Yoshifumi Takemoto
[東京 12日 ロイター] - 政府が日本企業の資産を守るとして5月末にもロシアに派遣する政府職員らに、商船三井などの企業が加わる可能性があることがわかった。複数の政府・与党関係者が明らかにした。

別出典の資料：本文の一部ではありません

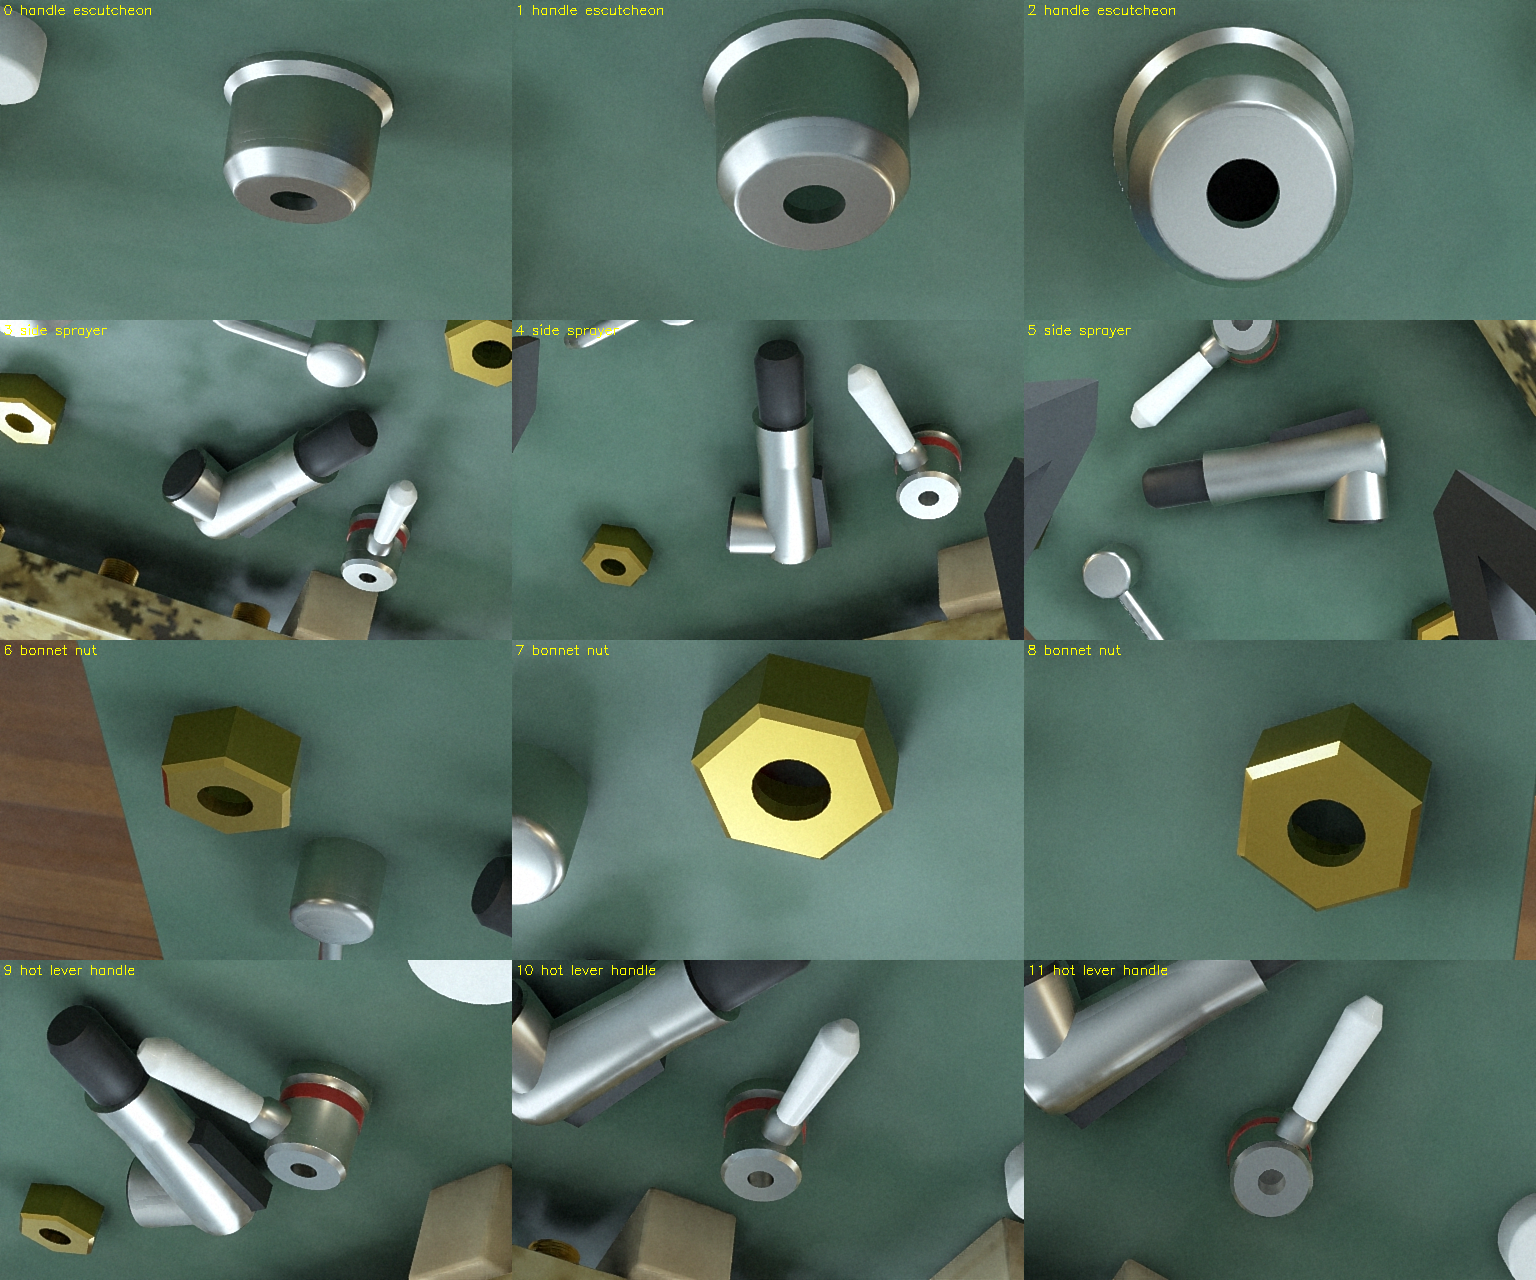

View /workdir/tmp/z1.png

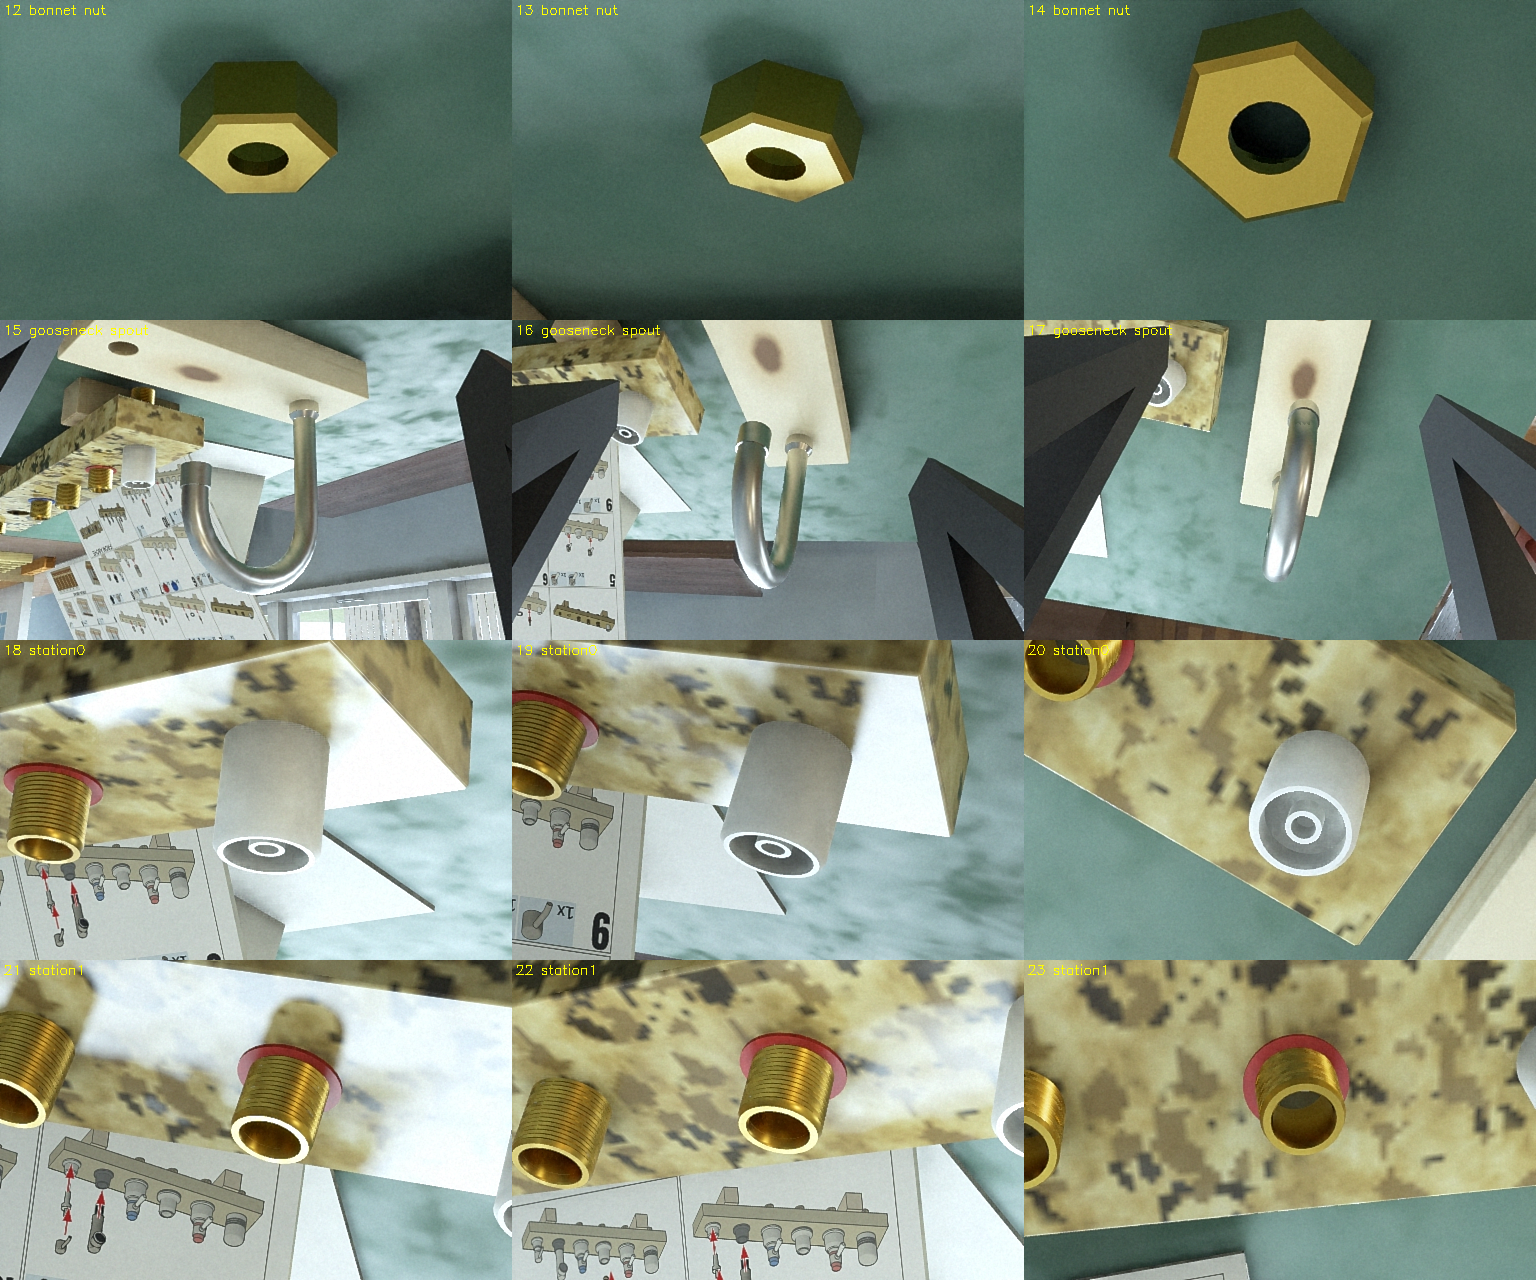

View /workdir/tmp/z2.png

日本政府はロシアのウクライナ侵攻以降、対ロ制裁を継続しているが、「日本企業の資産を守る取り組みは必要だ」(赤沢亮正経産相)として政府間での意思疎通を継続している。政府関係者によると、参加するのはエネルギープロジェクト「サハリン2」にかかわる商船三井や三井物産など。他の総合商社や東洋エンジニアリング、千代田化工建設なども参加する可能性があるという。
共同通信は8日、26-27日の日程で訪ロ団が派遣されると報じていた。これに対し経済産業省はウクライナ侵略終結後の経済分野での協力やエネルギー協力を目的に、政府がロシアに経済訪問団を派遣する計画はないと否定したうえで、5月末にも日本政府職員がロシアに出張し、企業とも連携しつつ、ロシア側との意思疎通を図る方向で調整中だとしている。
ウクライナ侵略以降も日本は米国の例外措置を踏まえ、サハリン2から液化天然ガス(LNG)の輸入を継続している。ホルムズ海峡の事実上の封鎖による中東産原油輸入量の減少を受け、政府・与党内には、良質なロシア産原油の輸入拡大を望む声と、制裁対象のロシア以外の産油国からの原油輸入拡大を重視する声とがある。